I can be responsible and I think nature is more complex than simplistic either this or that and causal thinking.


As for the shame, well. . .shame indicates there is something wrong with you. Guilt indicates that you did something wrong. One you can change, the other you cannot. Guilt, I can do something about. Shame on the other hand asks some existential questions about my being.  . .  At best shame is a path to a dark night of the soul, at worst. . .well let's just say I'd rather be response able and alive. I refuse to considder ther alternative.  



What path did I take? What relationships nurture the growth of the seed? How much is there that is too tiny to see that is occurring that sparks the life in the seed?


I am living with this question, because I have a lot of feelings about this. I don't have an answer. For all that science can tell us about the soil, the seed, the ecology, that seed still grows -in it's own time. I'm still amazed by that. What the answer is matters. Yet, how the answers come about matter too.


So maybe what you deserve is a question that can be reframed in terms of how. What is the process involved in getting from seed to plant to fruit? The little Red Hen plants the seed, waters the seed, and the wheat grows.  The other animals decline to help. Do those animals deserve to have any bread when the wheat has been harvested and made into bread? How can these animals expect that they can eat up the bread after all of the Little Red Hen's work? This is a question of heart-a question of contemplation.

My fellow community gardeners garden with the intention to give food away to people. Those people have not been asked to be a part of the process.  The food is given as a gift.  However, food does not just drop out of the sky- to paraphrase Erie Sauder, founder of Sauder Village. There is work that must be done to get that food to the plate. And most people have no idea how the food on their plate gets there or how much work is involved to get it to their mouths.
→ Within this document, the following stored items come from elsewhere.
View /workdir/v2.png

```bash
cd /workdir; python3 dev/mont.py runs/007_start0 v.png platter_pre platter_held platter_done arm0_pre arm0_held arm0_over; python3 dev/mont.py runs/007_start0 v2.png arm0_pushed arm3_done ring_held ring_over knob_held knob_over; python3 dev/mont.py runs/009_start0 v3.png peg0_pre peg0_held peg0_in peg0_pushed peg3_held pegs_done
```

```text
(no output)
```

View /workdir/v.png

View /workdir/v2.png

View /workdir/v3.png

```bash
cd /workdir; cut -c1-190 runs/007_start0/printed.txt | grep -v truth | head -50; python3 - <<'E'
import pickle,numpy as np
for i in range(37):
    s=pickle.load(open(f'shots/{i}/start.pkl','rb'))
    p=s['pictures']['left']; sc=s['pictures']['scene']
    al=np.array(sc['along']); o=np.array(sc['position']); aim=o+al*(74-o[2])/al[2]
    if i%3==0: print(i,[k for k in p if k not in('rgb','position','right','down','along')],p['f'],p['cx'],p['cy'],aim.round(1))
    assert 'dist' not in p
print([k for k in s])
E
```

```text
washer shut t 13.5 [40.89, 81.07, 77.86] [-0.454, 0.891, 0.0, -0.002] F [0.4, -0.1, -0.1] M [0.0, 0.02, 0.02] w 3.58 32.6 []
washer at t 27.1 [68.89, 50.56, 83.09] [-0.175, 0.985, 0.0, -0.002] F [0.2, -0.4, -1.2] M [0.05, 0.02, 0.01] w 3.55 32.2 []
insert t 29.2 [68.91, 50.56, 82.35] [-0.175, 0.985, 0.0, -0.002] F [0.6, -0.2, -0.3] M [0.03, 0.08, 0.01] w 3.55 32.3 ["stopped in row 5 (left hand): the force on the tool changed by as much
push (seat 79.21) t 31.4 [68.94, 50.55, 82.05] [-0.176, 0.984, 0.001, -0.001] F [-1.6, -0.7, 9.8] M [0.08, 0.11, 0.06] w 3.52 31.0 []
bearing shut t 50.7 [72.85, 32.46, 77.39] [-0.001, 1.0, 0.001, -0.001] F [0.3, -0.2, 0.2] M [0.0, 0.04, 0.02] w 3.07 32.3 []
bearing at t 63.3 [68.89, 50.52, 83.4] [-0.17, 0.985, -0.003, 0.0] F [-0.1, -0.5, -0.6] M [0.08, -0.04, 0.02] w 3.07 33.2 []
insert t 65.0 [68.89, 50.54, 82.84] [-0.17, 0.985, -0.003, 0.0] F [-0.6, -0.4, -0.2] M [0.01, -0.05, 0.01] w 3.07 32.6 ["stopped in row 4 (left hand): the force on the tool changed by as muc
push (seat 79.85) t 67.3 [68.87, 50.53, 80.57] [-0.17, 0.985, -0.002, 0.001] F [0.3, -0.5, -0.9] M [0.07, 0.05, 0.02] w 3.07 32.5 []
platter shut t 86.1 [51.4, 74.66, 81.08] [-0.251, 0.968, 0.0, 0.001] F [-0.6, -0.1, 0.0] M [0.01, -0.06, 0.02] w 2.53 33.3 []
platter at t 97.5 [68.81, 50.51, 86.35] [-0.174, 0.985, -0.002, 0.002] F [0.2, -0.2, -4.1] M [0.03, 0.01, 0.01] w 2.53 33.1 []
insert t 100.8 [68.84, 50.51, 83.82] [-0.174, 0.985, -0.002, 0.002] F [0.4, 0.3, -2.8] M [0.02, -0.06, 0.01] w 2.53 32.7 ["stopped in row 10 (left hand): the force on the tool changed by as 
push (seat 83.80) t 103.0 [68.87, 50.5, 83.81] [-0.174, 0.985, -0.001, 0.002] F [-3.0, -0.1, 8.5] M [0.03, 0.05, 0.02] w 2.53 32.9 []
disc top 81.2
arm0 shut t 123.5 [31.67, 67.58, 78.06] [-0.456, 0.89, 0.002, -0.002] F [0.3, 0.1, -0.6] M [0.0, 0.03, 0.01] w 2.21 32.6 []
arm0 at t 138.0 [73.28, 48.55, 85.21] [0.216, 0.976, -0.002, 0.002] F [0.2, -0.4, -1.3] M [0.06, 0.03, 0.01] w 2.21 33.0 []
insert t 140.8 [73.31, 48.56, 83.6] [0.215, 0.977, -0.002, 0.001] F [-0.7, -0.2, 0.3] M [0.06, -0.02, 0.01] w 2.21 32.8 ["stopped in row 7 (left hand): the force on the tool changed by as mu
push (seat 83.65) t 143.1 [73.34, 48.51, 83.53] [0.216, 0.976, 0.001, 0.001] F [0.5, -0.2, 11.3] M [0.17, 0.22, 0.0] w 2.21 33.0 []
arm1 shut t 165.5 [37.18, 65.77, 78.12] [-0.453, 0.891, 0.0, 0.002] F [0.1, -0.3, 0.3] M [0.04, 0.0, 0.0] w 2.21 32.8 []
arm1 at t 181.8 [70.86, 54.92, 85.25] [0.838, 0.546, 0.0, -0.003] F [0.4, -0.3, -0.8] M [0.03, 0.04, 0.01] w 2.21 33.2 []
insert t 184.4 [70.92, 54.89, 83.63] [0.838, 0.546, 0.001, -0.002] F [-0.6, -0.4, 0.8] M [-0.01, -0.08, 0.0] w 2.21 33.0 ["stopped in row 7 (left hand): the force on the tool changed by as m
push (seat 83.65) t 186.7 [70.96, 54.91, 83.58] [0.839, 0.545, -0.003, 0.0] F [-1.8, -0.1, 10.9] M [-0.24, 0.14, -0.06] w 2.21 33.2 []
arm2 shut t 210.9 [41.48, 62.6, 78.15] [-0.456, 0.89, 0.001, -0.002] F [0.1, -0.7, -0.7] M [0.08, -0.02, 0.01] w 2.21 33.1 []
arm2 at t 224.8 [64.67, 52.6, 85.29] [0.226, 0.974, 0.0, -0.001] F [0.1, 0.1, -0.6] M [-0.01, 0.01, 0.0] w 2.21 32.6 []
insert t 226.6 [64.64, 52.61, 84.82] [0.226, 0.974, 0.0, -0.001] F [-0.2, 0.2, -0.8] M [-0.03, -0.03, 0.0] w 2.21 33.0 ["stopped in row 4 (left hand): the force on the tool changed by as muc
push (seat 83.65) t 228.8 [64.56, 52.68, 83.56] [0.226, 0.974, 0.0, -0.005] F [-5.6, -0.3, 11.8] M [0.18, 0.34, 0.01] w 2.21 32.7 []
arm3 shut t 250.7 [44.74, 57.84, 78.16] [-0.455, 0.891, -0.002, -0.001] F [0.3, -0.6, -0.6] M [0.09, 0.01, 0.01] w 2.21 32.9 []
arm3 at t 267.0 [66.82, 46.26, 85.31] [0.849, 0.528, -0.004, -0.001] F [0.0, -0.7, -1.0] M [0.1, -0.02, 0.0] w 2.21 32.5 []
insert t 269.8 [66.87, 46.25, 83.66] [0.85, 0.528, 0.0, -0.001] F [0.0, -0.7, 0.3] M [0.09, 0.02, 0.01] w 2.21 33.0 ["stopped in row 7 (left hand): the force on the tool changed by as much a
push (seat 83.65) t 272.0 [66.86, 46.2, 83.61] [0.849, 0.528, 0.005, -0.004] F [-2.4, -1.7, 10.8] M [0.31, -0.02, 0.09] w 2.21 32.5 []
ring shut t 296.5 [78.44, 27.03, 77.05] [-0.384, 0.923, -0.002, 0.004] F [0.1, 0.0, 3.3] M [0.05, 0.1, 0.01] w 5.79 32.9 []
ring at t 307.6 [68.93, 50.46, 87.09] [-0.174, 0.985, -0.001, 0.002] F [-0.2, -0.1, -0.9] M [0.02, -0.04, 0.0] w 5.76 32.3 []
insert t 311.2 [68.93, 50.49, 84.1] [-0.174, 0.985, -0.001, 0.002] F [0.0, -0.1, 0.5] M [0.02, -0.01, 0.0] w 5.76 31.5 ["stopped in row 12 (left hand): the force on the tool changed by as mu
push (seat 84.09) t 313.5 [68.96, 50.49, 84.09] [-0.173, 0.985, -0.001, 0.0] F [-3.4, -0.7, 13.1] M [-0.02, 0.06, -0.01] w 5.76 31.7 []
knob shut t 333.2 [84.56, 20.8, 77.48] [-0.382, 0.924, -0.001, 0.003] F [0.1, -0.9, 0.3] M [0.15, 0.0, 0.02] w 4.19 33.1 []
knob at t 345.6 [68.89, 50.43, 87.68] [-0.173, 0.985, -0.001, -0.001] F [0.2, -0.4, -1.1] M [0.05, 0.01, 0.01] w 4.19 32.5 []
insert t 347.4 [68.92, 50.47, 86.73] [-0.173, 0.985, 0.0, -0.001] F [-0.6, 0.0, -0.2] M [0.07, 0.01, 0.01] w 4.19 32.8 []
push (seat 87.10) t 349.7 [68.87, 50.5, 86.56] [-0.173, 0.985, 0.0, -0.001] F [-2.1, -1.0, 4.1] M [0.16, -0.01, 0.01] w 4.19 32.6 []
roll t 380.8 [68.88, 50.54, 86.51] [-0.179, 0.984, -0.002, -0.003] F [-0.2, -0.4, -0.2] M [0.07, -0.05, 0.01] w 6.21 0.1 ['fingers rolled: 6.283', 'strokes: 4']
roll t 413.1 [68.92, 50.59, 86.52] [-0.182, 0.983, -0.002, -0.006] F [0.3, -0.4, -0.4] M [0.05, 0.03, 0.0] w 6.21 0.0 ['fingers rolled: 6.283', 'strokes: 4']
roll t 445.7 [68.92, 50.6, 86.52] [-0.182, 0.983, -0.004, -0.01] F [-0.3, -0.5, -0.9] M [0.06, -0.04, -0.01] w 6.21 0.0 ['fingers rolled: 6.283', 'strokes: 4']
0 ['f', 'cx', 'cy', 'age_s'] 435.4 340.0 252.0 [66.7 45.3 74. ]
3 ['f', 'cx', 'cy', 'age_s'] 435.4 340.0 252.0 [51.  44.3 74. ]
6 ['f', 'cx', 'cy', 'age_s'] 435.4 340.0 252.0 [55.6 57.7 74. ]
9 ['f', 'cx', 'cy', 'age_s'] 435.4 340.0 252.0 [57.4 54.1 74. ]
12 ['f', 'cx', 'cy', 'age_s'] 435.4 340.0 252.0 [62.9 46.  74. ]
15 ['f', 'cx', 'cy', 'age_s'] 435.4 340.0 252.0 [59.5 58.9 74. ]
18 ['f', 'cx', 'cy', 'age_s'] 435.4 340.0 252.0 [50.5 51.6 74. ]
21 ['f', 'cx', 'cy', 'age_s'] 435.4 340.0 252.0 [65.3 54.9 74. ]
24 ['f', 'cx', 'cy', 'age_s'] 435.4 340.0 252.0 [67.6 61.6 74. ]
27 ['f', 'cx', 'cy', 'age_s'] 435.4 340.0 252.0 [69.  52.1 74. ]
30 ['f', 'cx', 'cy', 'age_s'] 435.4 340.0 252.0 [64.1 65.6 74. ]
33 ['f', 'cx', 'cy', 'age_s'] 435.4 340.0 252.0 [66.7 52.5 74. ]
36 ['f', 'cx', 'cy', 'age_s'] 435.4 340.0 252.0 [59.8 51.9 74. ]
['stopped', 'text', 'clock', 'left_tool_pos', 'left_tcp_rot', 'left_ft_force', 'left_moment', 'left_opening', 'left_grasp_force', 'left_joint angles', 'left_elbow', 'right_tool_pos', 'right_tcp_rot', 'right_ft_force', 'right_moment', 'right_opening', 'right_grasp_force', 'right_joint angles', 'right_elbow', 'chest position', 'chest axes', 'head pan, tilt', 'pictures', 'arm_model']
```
There is a dignity derived from this process of getting food from garden to plate. There is a sense of helplessness that comes from the lack of ability to provide for one's self. This sense of helplessness and dignity are represented in all the diy movements and back to the earth movements and hobby farming as well as urban farming.  These movements also indicate a sense of guilt associated with declining to be response able about the food we eat. People in these movements discover what it really takes to put food in their mouths and begin to have a better appreciation of the food in the grocery store.  Even more, people, begin to ask questions about how the seed was planted. People begin to realize that the process really matters. The process determines the quality in the food. 

Perhaps, the story of the Little Red Hen presents a challenge to us to be more responsible about what we know about how food gets to our plate.  I'd like to think that the other animals who decline to help in planting a seed as guilty and response able. It's not to late to figure it out.